Recent studies on image synthesis based on learning include deep generative models. Many experts and scholars have carried out research on conditional image synthesis in order to improve the quality of synthesized images and achieved gratifying results. They have also made innovations in normalization methods.

Recent deep generative models include GANs (Goodfellow et al., 2014) and variational autoencoder (VAE; Kingma and Welling, 2014). The network we proposed is built on GANs and adds a module to extract high-level semantic information. The traditional GANs have a generator and a discriminator where the goal of the generator is to generate realistic images so that the discriminator cannot distinguish between synthetic and real images. The adversarial losses in GANs have achieved many results on image synthesis problems, such as image generation (Denton et al., 2015), image generation (Zhu et al., 2016), and representation learning (Mathieu et al., 2016). Recent studies include person image synthesis and editing (Zhang et al., 2021), image inpainting (Liu et al., 2021), and image attribute editing (Wang et al., 2021). We refer to cycle-GAN framework proposed by Zhu et al. (2017) to train two generators and two discriminators, as shown in Figure 3, where one generator learns the mapping from the source domain to the target domain and the other generator learns the mapping from the target domain to the source domain, and the two generators and the corresponding discriminators have the same structure.

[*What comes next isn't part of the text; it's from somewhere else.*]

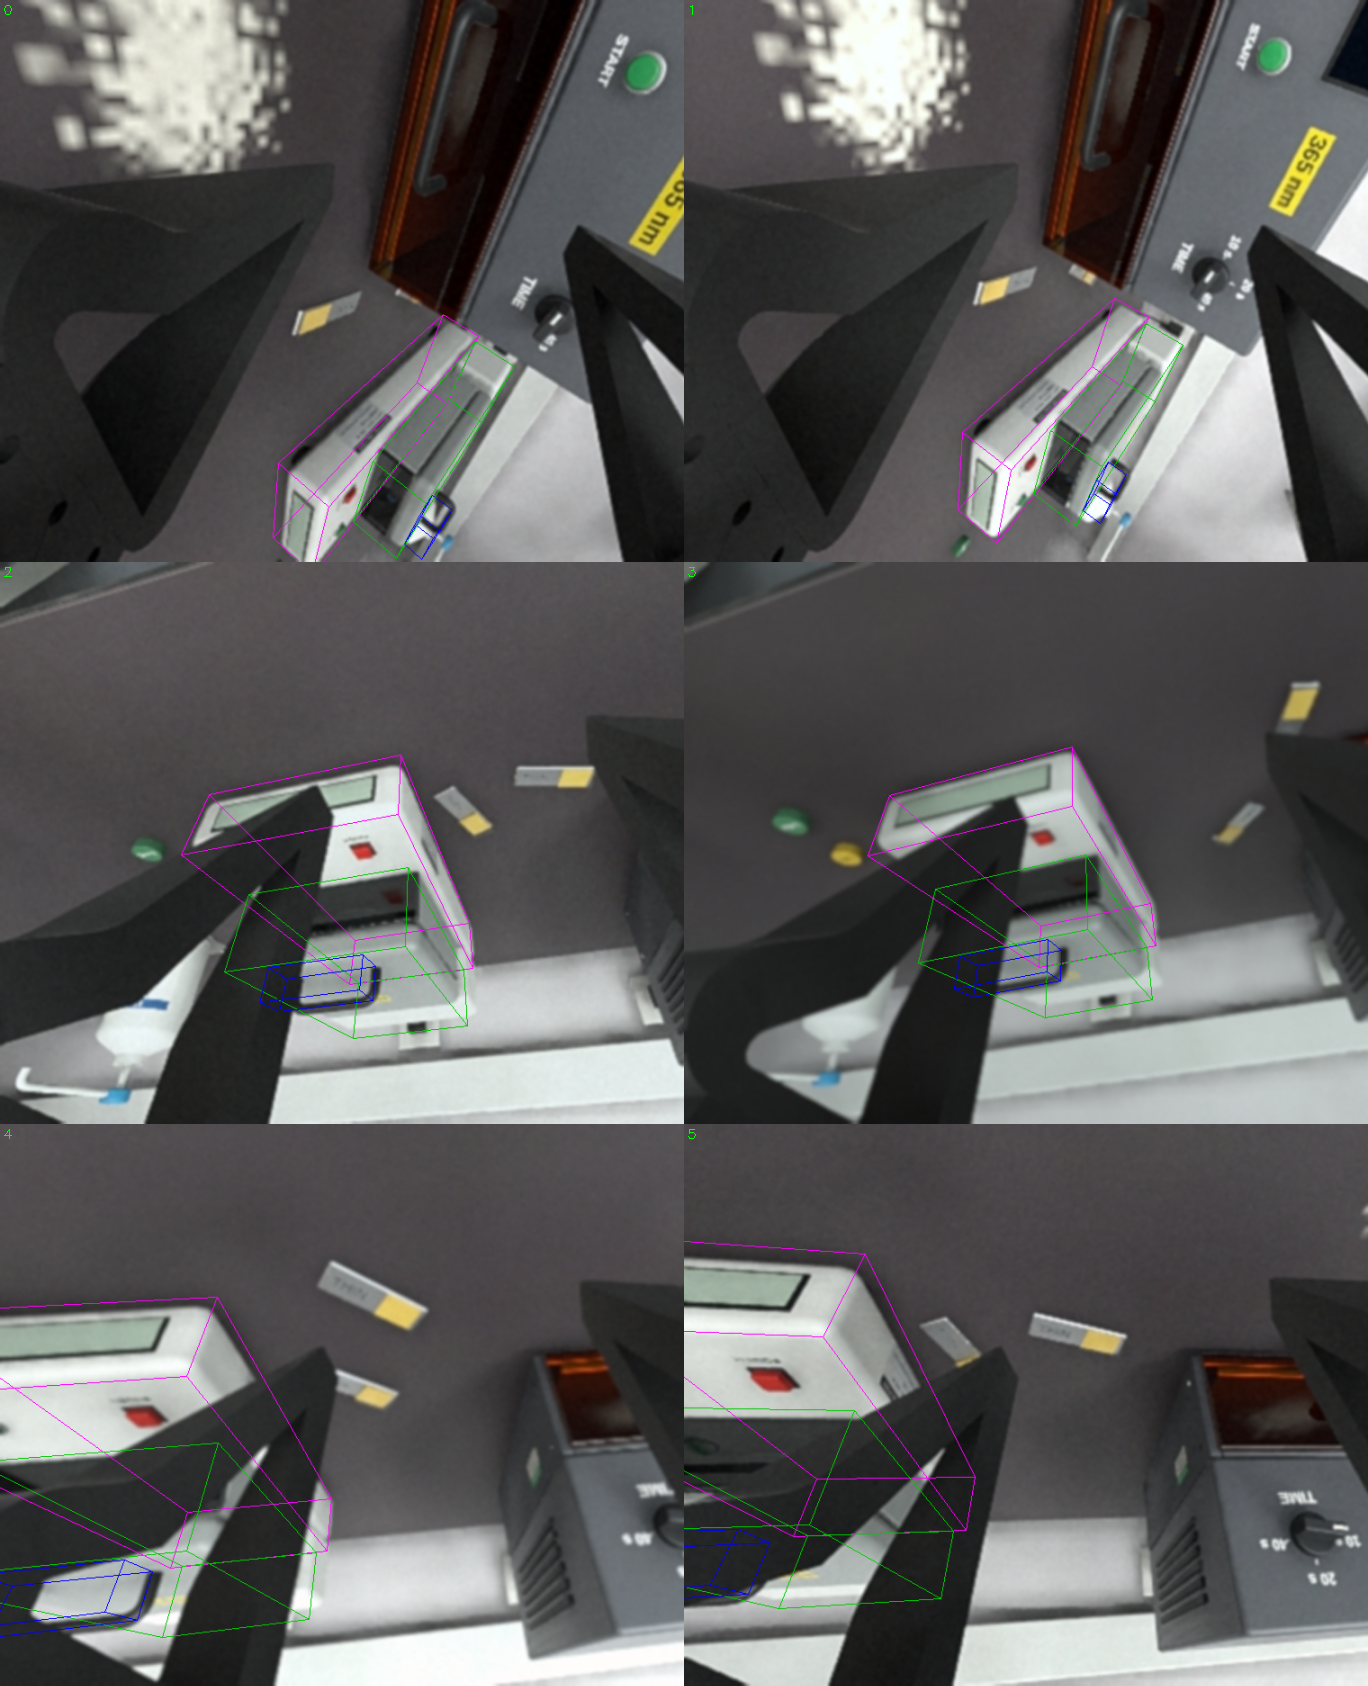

The input of many problems adopts the idea of conditional image synthesis, such as many models of text-to-image synthesis (Mescheder et al., 2018; Brock et al., 2019). Recent studies include converting the semantic layouts that construct from text to images through an image generator (Hong et al., 2018) and using a single-text condition translate image styles (Kwon and Ye, 2022). Another widely used form is image-to-image synthesis based on conditional GANs, where both input and output are images. Image-to-image translation can be traced back to the work of Hertzmann et al. (2001) on image analogies, who used non-parametric models (Efros and Leung, 1999) to create new images from a single paradigm. Recent studies have enhanced the expressiveness of the generator by providing an example style map to control the style of output image (Huang et al., 2018) and extracting information from semantic layout and scene attributes as condition variables (Karacan et al., 2016). Mirza and Osindero (2014) proposed conditional generative adversarial nets that use the given labels to generate specific images in the testing phase. The “pix2pix” framework was proposed by Isola et al. (2017), who used conditional GANs to learn image-to-image mappings. Zhu et al. (2017) proposed a cycle-GAN framework on this basis using unpaired data for training. Choi et al. (2018) proposed StarGAN that implements the transfer of multiple domains using one model. Compared with earlier non-parametric-based methods such as composing realistic pictures from simple freehand sketches annotated with text labels (Chen et al., 2009), learning-based methods are generally faster during testing. In this article, DWI images and high-level semantic information extracted from DWI images are used as training sets, and the proposed AN method updates affine parameters to synthesize more detailed T2 MR images.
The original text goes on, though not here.